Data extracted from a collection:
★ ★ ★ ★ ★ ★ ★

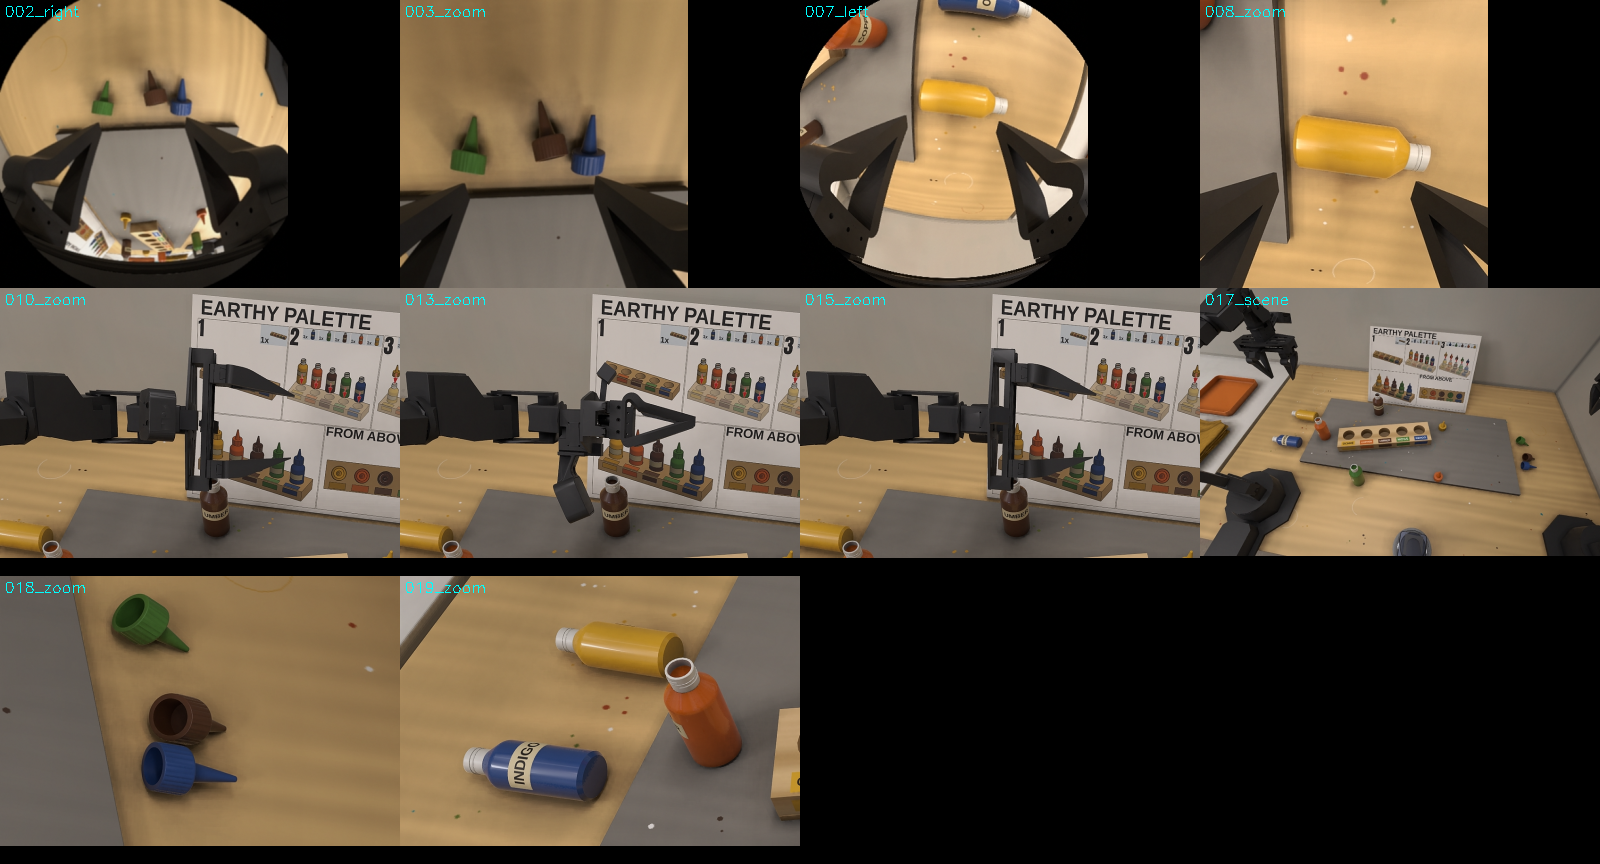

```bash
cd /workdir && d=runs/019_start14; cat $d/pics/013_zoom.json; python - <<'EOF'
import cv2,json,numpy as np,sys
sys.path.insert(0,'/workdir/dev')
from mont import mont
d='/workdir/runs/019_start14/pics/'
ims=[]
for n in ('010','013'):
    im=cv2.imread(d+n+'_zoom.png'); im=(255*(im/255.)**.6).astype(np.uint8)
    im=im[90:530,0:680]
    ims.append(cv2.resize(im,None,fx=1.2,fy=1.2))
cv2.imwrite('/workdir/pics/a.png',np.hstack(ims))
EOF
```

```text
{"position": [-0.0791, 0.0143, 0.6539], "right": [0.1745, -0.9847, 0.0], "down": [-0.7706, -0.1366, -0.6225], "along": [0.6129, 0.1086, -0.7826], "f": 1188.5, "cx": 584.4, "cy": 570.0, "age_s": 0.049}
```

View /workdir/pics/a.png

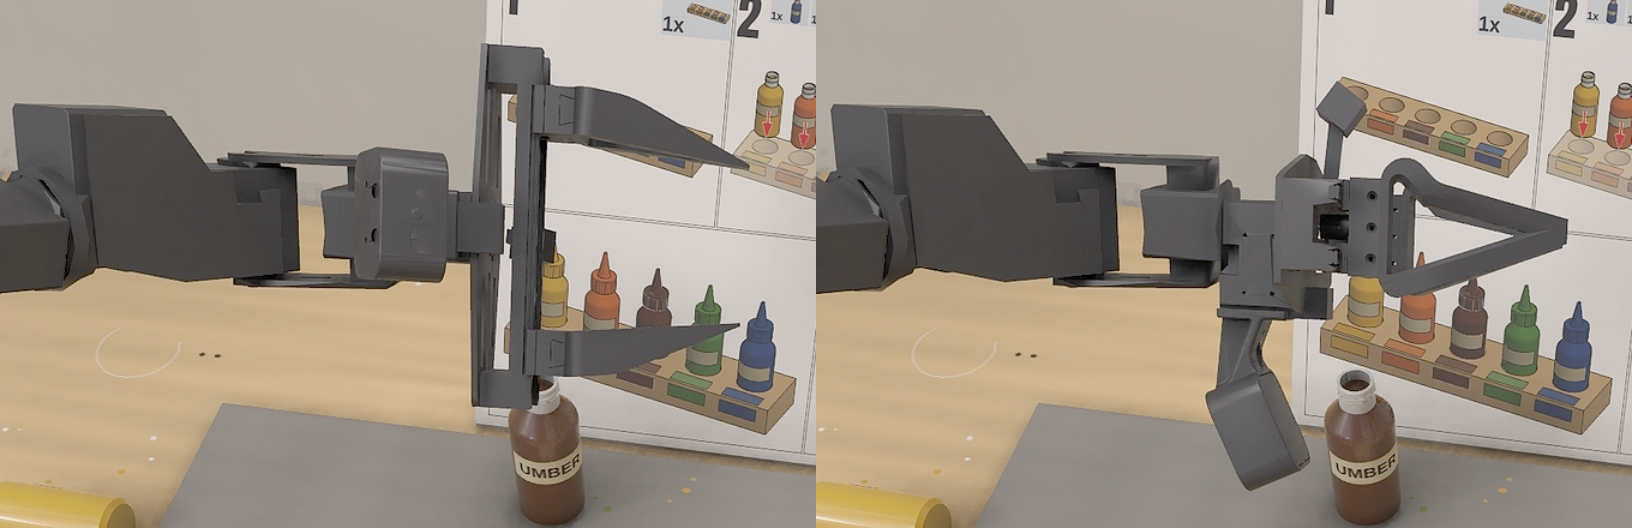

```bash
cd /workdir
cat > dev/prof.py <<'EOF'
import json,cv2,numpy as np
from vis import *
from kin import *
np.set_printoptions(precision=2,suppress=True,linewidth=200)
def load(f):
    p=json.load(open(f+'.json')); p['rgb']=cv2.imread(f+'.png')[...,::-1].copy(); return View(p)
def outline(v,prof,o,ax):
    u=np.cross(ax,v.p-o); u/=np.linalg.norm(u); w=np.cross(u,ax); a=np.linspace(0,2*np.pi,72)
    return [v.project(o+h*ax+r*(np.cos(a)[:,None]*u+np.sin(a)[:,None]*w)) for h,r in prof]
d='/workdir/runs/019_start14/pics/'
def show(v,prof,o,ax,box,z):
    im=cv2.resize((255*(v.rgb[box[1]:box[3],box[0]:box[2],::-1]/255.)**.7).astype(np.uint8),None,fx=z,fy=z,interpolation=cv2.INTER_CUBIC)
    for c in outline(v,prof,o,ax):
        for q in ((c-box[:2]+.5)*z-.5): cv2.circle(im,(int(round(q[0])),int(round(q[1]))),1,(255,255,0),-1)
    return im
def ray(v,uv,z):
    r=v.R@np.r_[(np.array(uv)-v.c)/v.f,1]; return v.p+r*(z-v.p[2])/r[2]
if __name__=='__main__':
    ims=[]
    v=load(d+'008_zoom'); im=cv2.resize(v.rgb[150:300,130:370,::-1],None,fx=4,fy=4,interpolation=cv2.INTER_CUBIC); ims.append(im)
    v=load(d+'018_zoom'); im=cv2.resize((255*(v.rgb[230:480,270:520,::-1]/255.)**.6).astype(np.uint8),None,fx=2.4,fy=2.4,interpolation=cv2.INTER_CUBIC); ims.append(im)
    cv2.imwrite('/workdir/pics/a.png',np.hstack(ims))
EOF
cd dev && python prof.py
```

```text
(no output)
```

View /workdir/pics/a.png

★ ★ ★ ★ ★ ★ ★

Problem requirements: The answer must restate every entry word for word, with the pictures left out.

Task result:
```bash
cd /workdir && d=runs/019_start14; cat $d/pics/013_zoom.json; python - <<'EOF'
import cv2,json,numpy as np,sys
sys.path.insert(0,'/workdir/dev')
from mont import mont
d='/workdir/runs/019_start14/pics/'
ims=[]
for n in ('010','013'):
    im=cv2.imread(d+n+'_zoom.png'); im=(255*(im/255.)**.6).astype(np.uint8)
    im=im[90:530,0:680]
    ims.append(cv2.resize(im,None,fx=1.2,fy=1.2))
cv2.imwrite('/workdir/pics/a.png',np.hstack(ims))
EOF
```

```text
{"position": [-0.0791, 0.0143, 0.6539], "right": [0.1745, -0.9847, 0.0], "down": [-0.7706, -0.1366, -0.6225], "along": [0.6129, 0.1086, -0.7826], "f": 1188.5, "cx": 584.4, "cy": 570.0, "age_s": 0.049}
```

View /workdir/pics/a.png


```bash
cd /workdir
cat > dev/prof.py <<'EOF'
import json,cv2,numpy as np
from vis import *
from kin import *
np.set_printoptions(precision=2,suppress=True,linewidth=200)
def load(f):
    p=json.load(open(f+'.json')); p['rgb']=cv2.imread(f+'.png')[...,::-1].copy(); return View(p)
def outline(v,prof,o,ax):
    u=np.cross(ax,v.p-o); u/=np.linalg.norm(u); w=np.cross(u,ax); a=np.linspace(0,2*np.pi,72)
    return [v.project(o+h*ax+r*(np.cos(a)[:,None]*u+np.sin(a)[:,None]*w)) for h,r in prof]
d='/workdir/runs/019_start14/pics/'
def show(v,prof,o,ax,box,z):
    im=cv2.resize((255*(v.rgb[box[1]:box[3],box[0]:box[2],::-1]/255.)**.7).astype(np.uint8),None,fx=z,fy=z,interpolation=cv2.INTER_CUBIC)
    for c in outline(v,prof,o,ax):
        for q in ((c-box[:2]+.5)*z-.5): cv2.circle(im,(int(round(q[0])),int(round(q[1]))),1,(255,255,0),-1)
    return im
def ray(v,uv,z):
    r=v.R@np.r_[(np.array(uv)-v.c)/v.f,1]; return v.p+r*(z-v.p[2])/r[2]
if __name__=='__main__':
    ims=[]
    v=load(d+'008_zoom'); im=cv2.resize(v.rgb[150:300,130:370,::-1],None,fx=4,fy=4,interpolation=cv2.INTER_CUBIC); ims.append(im)
    v=load(d+'018_zoom'); im=cv2.resize((255*(v.rgb[230:480,270:520,::-1]/255.)**.6).astype(np.uint8),None,fx=2.4,fy=2.4,interpolation=cv2.INTER_CUBIC); ims.append(im)
    cv2.imwrite('/workdir/pics/a.png',np.hstack(ims))
EOF
cd dev && python prof.py
```

```text
(no output)
```

View /workdir/pics/a.png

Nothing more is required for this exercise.